Der Bevölkerungsfonds der Vereinten Nationen (UNFPA) bringt die Herausforderungen auf den Punkt: „Wir müssen Modelle des Wirtschaftswachstums und der Entwicklung überdenken, die zu übermäßigem Konsum geführt und Gewalt, Ausbeutung, Umweltzerstörung und Klimawandel begünstigt haben, und wir müssen dafür sorgen, dass die ärmsten Länder – die diese Probleme nicht verursacht haben, aber die Hauptlast ihrer Auswirkungen tragen – über die Mittel verfügen, um die Widerstandsfähigkeit und das Wohlergehen ihrer wachsenden Bevölkerung zu stärken.“

Bevölkerungsentwicklung in der Planung berücksichtigen

Die globale Gemeinschaft steht vor enormen Herausforderungen. Die Corona-Pandemie hat gezeigt, dass Krisen die Sterblichkeit erhöhen können. In Folge der Pandemie ging die weltweite Lebenserwartung von 73 Jahren (2019) auf 71 Jahre (2021) zurück. Auch der Klimawandel, anhaltende und neue Konflikte und mögliche weitere Pandemien können in Zukunft spürbare Auswirkungen auf die Bevölkerungsentwicklung haben.

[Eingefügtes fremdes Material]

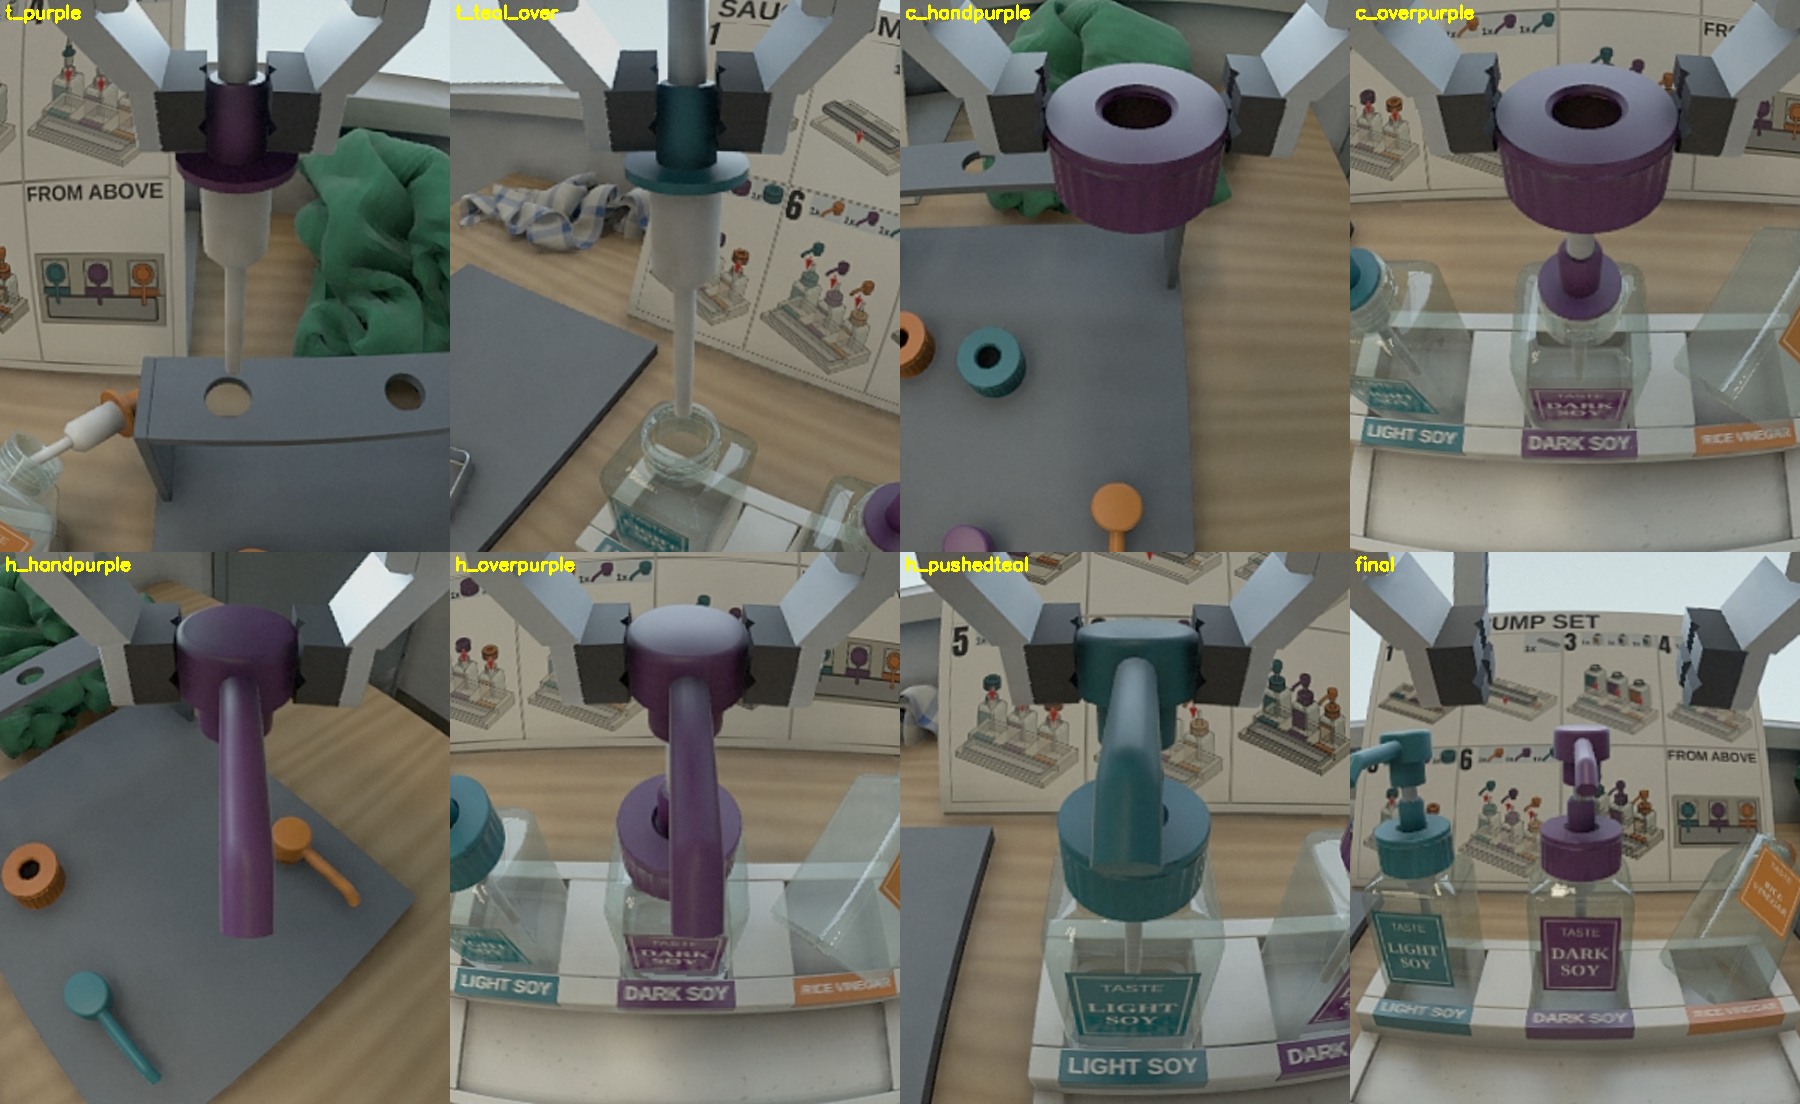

In groben Zügen sind Veränderungen der Bevölkerungsgröße und -zusammensetzung jedoch vorhersehbar, da sie von demografischen Prozessen geprägt sind, die sich über Jahrzehnte hinweg entfalten. Eine fundierte Planung unter Berücksichtigung der Bevölkerungsentwicklung kann dazu beitragen, die Fortschritte bei der Verwirklichung der Ziele für nachhaltige Entwicklung zu beschleunigen. Politische Entscheidungsträgerinnen und -träger sollten aktuelle und künftige Bevölkerungstrends in alle Aspekte der Entwicklungsplanung einbeziehen, empfiehlt die UN-Hauptabteilung für Wirtschaftliche und Soziale Angelegenheiten (UN DESA) in ihrem Policy Brief „A World of 8 Billion“.